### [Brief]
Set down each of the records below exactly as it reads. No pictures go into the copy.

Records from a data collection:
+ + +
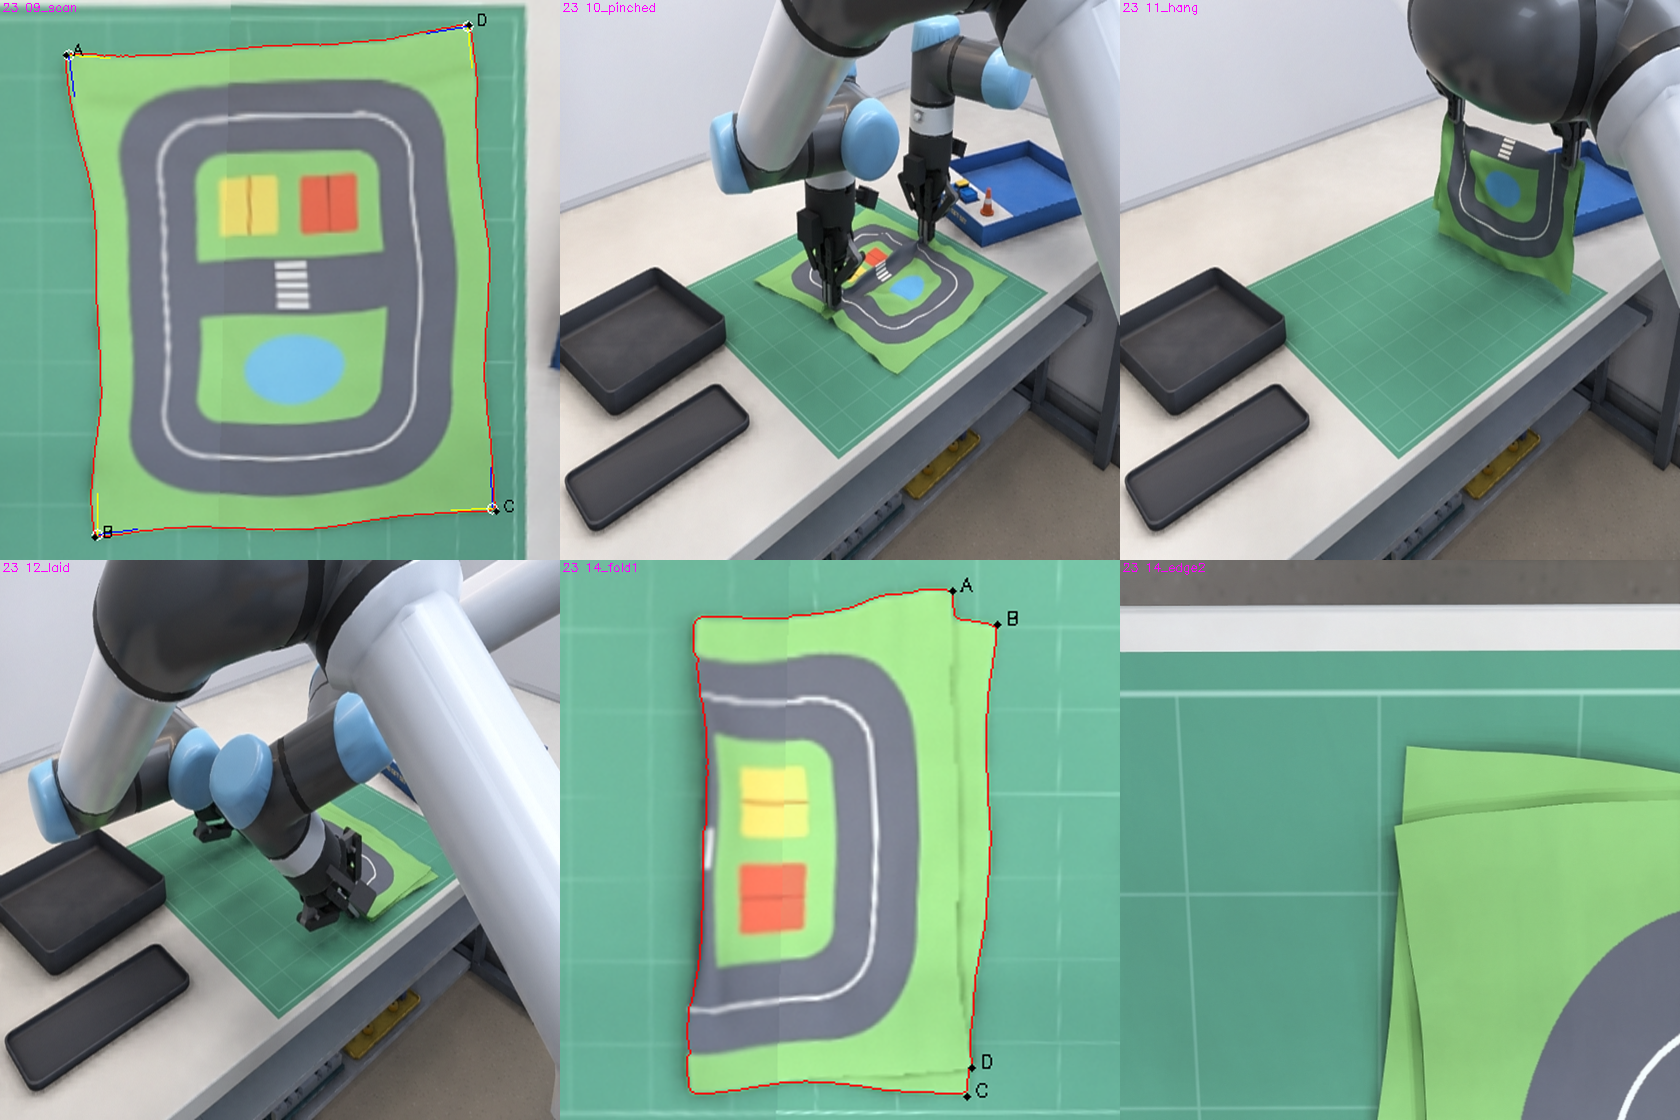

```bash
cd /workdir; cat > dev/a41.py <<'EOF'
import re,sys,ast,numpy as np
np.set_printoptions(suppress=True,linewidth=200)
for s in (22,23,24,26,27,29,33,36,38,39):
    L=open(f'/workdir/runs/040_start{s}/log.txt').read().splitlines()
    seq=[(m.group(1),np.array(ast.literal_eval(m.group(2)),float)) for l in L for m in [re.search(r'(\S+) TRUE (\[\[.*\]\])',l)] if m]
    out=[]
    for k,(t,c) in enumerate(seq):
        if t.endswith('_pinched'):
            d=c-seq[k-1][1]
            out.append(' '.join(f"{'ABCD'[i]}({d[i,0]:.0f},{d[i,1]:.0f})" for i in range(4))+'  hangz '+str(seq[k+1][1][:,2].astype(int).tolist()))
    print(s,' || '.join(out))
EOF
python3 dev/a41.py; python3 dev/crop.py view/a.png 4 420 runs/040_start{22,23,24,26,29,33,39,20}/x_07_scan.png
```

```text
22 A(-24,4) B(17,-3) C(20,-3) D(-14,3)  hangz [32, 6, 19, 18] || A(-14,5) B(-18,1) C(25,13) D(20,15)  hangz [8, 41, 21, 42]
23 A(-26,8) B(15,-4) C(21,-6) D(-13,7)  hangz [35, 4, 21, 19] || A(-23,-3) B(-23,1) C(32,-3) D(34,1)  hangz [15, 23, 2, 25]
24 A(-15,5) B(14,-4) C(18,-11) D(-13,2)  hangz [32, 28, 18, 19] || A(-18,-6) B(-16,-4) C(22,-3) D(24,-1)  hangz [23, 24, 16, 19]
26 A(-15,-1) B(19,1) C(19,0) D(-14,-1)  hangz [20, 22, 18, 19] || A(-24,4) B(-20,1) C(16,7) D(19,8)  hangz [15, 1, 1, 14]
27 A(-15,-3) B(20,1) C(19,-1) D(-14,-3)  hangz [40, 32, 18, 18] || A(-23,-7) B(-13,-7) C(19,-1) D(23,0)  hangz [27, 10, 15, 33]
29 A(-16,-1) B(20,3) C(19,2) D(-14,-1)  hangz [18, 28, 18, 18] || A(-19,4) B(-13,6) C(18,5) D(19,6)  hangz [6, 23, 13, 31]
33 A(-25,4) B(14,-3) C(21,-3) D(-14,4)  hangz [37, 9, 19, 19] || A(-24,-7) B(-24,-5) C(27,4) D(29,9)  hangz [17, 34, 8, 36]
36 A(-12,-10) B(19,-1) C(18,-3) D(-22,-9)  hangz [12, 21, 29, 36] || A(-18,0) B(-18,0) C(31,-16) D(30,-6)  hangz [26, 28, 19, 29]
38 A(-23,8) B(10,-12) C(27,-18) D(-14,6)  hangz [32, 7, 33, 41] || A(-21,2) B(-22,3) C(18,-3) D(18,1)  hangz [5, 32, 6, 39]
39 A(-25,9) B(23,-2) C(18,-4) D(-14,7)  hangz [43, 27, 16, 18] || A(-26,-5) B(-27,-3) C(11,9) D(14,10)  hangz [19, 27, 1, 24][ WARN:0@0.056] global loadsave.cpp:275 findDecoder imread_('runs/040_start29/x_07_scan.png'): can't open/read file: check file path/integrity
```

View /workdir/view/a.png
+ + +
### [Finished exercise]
```bash
cd /workdir; cat > dev/a41.py <<'EOF'
import re,sys,ast,numpy as np
np.set_printoptions(suppress=True,linewidth=200)
for s in (22,23,24,26,27,29,33,36,38,39):
    L=open(f'/workdir/runs/040_start{s}/log.txt').read().splitlines()
    seq=[(m.group(1),np.array(ast.literal_eval(m.group(2)),float)) for l in L for m in [re.search(r'(\S+) TRUE (\[\[.*\]\])',l)] if m]
    out=[]
    for k,(t,c) in enumerate(seq):
        if t.endswith('_pinched'):
            d=c-seq[k-1][1]
            out.append(' '.join(f"{'ABCD'[i]}({d[i,0]:.0f},{d[i,1]:.0f})" for i in range(4))+'  hangz '+str(seq[k+1][1][:,2].astype(int).tolist()))
    print(s,' || '.join(out))
EOF
python3 dev/a41.py; python3 dev/crop.py view/a.png 4 420 runs/040_start{22,23,24,26,29,33,39,20}/x_07_scan.png
```

```text
22 A(-24,4) B(17,-3) C(20,-3) D(-14,3)  hangz [32, 6, 19, 18] || A(-14,5) B(-18,1) C(25,13) D(20,15)  hangz [8, 41, 21, 42]
23 A(-26,8) B(15,-4) C(21,-6) D(-13,7)  hangz [35, 4, 21, 19] || A(-23,-3) B(-23,1) C(32,-3) D(34,1)  hangz [15, 23, 2, 25]
24 A(-15,5) B(14,-4) C(18,-11) D(-13,2)  hangz [32, 28, 18, 19] || A(-18,-6) B(-16,-4) C(22,-3) D(24,-1)  hangz [23, 24, 16, 19]
26 A(-15,-1) B(19,1) C(19,0) D(-14,-1)  hangz [20, 22, 18, 19] || A(-24,4) B(-20,1) C(16,7) D(19,8)  hangz [15, 1, 1, 14]
27 A(-15,-3) B(20,1) C(19,-1) D(-14,-3)  hangz [40, 32, 18, 18] || A(-23,-7) B(-13,-7) C(19,-1) D(23,0)  hangz [27, 10, 15, 33]
29 A(-16,-1) B(20,3) C(19,2) D(-14,-1)  hangz [18, 28, 18, 18] || A(-19,4) B(-13,6) C(18,5) D(19,6)  hangz [6, 23, 13, 31]
33 A(-25,4) B(14,-3) C(21,-3) D(-14,4)  hangz [37, 9, 19, 19] || A(-24,-7) B(-24,-5) C(27,4) D(29,9)  hangz [17, 34, 8, 36]
36 A(-12,-10) B(19,-1) C(18,-3) D(-22,-9)  hangz [12, 21, 29, 36] || A(-18,0) B(-18,0) C(31,-16) D(30,-6)  hangz [26, 28, 19, 29]
38 A(-23,8) B(10,-12) C(27,-18) D(-14,6)  hangz [32, 7, 33, 41] || A(-21,2) B(-22,3) C(18,-3) D(18,1)  hangz [5, 32, 6, 39]
39 A(-25,9) B(23,-2) C(18,-4) D(-14,7)  hangz [43, 27, 16, 18] || A(-26,-5) B(-27,-3) C(11,9) D(14,10)  hangz [19, 27, 1, 24][ WARN:0@0.056] global loadsave.cpp:275 findDecoder imread_('runs/040_start29/x_07_scan.png'): can't open/read file: check file path/integrity
```

View /workdir/view/a.png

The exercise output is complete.